During a discussion at the UK-EU Forum think-tank he described Lord Frost's new role as a "recognition, though they won’t quite put it like that, that this is an ongoing and indeed permanent negotiation, which is what some of us were saying in 2016".
"We aren’t at the end – we are at the beginning of a new chapter and there’s plenty still to do," he said.
The UK has already shown an appetite to reopen parts of the Northern Ireland protocol amid concerns over trade chaos on the Irish Sea caused by the new arrangement.
A study by the think-tank the British Foreign Policy Group released this week found just 24 per cent of the population believes the Brexit deal is the best framework for future relations with the EU.
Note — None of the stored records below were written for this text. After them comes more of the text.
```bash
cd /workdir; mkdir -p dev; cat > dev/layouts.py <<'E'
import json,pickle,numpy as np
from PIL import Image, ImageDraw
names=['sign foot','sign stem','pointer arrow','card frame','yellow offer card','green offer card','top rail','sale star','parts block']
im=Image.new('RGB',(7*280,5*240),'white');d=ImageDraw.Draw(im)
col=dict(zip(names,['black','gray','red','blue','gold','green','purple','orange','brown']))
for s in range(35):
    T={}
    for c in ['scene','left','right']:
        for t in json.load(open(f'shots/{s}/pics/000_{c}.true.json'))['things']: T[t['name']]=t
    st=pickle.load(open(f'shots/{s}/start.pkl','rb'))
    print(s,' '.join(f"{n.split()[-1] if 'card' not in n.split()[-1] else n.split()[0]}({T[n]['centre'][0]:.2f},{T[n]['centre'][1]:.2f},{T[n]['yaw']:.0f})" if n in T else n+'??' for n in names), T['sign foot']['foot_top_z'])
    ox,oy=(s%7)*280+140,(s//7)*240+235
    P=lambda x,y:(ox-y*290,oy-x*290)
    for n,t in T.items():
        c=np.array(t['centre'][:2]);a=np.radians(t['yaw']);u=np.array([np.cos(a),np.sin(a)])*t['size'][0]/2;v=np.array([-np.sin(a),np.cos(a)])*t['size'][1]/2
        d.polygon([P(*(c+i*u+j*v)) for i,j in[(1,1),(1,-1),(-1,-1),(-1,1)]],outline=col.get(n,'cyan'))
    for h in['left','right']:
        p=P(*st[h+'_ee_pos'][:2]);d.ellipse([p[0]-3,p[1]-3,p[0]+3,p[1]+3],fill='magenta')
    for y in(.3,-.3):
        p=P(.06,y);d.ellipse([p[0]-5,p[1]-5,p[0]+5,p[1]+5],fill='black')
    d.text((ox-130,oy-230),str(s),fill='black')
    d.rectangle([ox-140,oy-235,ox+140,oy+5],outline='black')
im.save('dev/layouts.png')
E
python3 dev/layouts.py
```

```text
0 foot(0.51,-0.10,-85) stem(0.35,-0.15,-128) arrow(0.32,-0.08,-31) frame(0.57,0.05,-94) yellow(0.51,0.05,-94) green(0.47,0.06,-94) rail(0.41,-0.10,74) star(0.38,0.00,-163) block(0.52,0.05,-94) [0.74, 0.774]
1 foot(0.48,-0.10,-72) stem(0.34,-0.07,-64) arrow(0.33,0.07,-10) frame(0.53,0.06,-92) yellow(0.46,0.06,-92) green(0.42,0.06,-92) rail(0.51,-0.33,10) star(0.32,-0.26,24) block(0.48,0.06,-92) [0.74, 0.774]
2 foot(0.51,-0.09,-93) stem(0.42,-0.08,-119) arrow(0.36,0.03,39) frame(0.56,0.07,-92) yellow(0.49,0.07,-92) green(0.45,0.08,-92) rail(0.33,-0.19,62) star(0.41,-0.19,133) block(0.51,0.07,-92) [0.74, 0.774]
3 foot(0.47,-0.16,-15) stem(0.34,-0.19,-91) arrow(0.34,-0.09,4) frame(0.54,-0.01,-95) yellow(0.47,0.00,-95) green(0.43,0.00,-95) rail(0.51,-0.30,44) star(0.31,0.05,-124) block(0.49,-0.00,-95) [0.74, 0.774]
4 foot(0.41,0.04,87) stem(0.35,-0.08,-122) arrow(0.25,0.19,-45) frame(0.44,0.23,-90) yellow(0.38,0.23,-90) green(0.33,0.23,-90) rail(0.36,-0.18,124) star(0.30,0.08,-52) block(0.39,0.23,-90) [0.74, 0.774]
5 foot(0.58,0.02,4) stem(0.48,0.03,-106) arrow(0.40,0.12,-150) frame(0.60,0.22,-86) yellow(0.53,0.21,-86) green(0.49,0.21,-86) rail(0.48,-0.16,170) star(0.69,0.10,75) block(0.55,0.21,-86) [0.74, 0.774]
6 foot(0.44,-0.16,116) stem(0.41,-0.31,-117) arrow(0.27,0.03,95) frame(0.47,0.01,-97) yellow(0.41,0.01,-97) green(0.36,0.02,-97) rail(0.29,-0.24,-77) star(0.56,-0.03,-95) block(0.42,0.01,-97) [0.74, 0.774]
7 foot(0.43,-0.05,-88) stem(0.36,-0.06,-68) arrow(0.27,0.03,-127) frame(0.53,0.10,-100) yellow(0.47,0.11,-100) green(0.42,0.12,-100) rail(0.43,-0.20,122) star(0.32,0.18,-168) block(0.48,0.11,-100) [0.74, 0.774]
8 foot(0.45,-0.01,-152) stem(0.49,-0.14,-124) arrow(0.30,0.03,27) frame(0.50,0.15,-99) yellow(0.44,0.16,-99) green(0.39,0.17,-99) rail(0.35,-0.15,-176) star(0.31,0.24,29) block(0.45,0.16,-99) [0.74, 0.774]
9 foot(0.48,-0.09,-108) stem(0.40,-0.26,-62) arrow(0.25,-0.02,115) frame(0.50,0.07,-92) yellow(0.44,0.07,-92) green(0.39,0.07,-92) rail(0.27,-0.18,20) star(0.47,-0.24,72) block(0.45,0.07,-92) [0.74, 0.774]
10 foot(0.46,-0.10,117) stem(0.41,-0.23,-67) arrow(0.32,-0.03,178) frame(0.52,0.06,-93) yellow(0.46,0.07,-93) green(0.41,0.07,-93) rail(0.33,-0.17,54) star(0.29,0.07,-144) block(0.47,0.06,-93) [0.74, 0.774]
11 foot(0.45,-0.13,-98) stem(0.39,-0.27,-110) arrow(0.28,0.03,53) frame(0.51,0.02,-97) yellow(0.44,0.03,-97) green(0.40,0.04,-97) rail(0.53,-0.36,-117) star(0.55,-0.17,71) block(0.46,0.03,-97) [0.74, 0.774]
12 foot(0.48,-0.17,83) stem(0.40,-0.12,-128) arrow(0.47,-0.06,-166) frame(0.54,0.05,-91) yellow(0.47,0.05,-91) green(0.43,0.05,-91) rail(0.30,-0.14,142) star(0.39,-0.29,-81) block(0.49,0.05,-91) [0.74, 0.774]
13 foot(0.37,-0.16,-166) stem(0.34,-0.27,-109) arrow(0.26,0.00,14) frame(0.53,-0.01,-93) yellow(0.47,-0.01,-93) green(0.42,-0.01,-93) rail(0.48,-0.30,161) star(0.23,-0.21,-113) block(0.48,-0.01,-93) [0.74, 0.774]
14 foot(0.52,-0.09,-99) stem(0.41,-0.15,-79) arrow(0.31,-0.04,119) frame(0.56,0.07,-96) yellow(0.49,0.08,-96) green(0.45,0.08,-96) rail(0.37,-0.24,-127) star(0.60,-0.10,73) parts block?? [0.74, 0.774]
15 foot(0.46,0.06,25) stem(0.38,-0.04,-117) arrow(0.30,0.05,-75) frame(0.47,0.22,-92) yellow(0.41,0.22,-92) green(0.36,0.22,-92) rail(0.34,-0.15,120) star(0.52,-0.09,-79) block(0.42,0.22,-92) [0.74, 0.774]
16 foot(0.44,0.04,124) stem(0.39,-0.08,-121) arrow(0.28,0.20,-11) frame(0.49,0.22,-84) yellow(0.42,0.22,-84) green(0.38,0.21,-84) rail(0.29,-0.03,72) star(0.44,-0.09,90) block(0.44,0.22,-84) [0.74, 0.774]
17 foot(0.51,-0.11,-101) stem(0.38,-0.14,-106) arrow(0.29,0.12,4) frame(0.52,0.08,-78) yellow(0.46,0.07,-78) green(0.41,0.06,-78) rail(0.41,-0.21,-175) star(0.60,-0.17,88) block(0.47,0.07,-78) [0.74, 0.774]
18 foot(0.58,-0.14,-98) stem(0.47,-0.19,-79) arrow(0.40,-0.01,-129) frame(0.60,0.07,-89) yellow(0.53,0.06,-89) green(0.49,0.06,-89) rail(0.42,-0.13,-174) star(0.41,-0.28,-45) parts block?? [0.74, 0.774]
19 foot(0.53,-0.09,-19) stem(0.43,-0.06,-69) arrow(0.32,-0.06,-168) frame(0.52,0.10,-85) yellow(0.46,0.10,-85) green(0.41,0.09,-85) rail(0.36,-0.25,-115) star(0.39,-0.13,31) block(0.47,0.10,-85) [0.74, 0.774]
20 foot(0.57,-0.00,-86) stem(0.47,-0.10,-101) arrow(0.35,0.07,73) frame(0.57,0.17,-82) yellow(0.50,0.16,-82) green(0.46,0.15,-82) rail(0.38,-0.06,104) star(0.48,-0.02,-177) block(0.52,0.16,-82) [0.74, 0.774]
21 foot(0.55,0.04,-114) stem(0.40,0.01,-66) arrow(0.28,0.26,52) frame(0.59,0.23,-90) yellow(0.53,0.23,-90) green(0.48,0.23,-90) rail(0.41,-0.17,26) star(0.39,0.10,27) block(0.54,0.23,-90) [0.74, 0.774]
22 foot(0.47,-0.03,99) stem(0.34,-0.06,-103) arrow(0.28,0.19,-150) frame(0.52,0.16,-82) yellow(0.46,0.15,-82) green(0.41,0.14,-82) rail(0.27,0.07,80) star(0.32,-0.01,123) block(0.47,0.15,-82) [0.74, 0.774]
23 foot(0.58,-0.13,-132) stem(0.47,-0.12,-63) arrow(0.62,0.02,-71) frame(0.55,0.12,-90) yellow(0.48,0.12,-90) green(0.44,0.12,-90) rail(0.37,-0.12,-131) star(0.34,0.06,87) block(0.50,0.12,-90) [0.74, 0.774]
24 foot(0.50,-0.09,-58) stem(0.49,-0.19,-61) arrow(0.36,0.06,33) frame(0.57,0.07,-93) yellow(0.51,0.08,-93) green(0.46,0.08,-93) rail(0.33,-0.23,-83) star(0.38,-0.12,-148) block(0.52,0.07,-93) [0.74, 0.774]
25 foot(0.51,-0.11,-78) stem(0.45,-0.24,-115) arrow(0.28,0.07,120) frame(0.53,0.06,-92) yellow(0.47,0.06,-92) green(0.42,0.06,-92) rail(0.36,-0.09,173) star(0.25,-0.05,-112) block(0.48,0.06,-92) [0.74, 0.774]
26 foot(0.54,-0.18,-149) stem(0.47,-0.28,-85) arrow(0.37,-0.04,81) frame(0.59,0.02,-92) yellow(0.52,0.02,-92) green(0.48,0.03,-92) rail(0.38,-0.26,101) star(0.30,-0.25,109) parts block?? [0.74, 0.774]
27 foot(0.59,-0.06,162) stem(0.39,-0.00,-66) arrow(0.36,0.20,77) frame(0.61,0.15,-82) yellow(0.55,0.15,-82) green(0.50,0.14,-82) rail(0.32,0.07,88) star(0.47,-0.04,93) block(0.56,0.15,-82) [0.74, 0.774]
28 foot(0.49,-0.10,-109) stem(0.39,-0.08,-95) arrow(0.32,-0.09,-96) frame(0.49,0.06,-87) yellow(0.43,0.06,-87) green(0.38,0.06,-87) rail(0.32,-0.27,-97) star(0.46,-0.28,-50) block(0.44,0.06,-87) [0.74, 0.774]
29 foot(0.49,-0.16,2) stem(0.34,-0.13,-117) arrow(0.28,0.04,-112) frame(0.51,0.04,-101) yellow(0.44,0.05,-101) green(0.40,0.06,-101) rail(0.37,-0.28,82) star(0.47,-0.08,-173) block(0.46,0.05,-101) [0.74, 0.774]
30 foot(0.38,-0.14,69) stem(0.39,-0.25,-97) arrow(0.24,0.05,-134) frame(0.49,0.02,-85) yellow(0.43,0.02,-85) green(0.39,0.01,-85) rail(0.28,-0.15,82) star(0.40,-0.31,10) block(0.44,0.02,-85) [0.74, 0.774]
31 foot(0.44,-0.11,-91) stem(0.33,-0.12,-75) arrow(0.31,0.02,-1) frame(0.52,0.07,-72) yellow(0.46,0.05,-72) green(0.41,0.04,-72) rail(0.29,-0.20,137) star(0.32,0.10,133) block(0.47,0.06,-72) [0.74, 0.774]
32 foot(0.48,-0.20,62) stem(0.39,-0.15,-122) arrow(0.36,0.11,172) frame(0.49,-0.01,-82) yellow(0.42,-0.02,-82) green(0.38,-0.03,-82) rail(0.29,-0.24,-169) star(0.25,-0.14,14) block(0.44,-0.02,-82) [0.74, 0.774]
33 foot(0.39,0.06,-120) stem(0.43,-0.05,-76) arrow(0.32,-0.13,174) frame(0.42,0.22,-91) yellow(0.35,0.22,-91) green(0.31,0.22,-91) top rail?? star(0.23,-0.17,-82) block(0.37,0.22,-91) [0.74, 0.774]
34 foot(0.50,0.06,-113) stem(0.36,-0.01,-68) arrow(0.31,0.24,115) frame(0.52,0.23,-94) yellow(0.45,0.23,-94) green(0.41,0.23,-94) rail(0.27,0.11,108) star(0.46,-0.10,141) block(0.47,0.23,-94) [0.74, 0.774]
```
But despite the appetite for a different deal, Sir Ivan predicted the government would be unlikely to pursue a closer relationship.
“When I look at where we are and even what has happened over the last six weeks, do I sense an enormous appetite on the part of the Johnson government to have a thick and close and warm relationship with the EU? No, I don’t," he told the event.
"It’s not where he was when he was foreign secretary and when I was working for him.
"It’s not where he’s been as prime minister. It’s not what David Frost tired to negotiate last year. It’s not where they ended up at the end of the last year. We should not be under any illusions".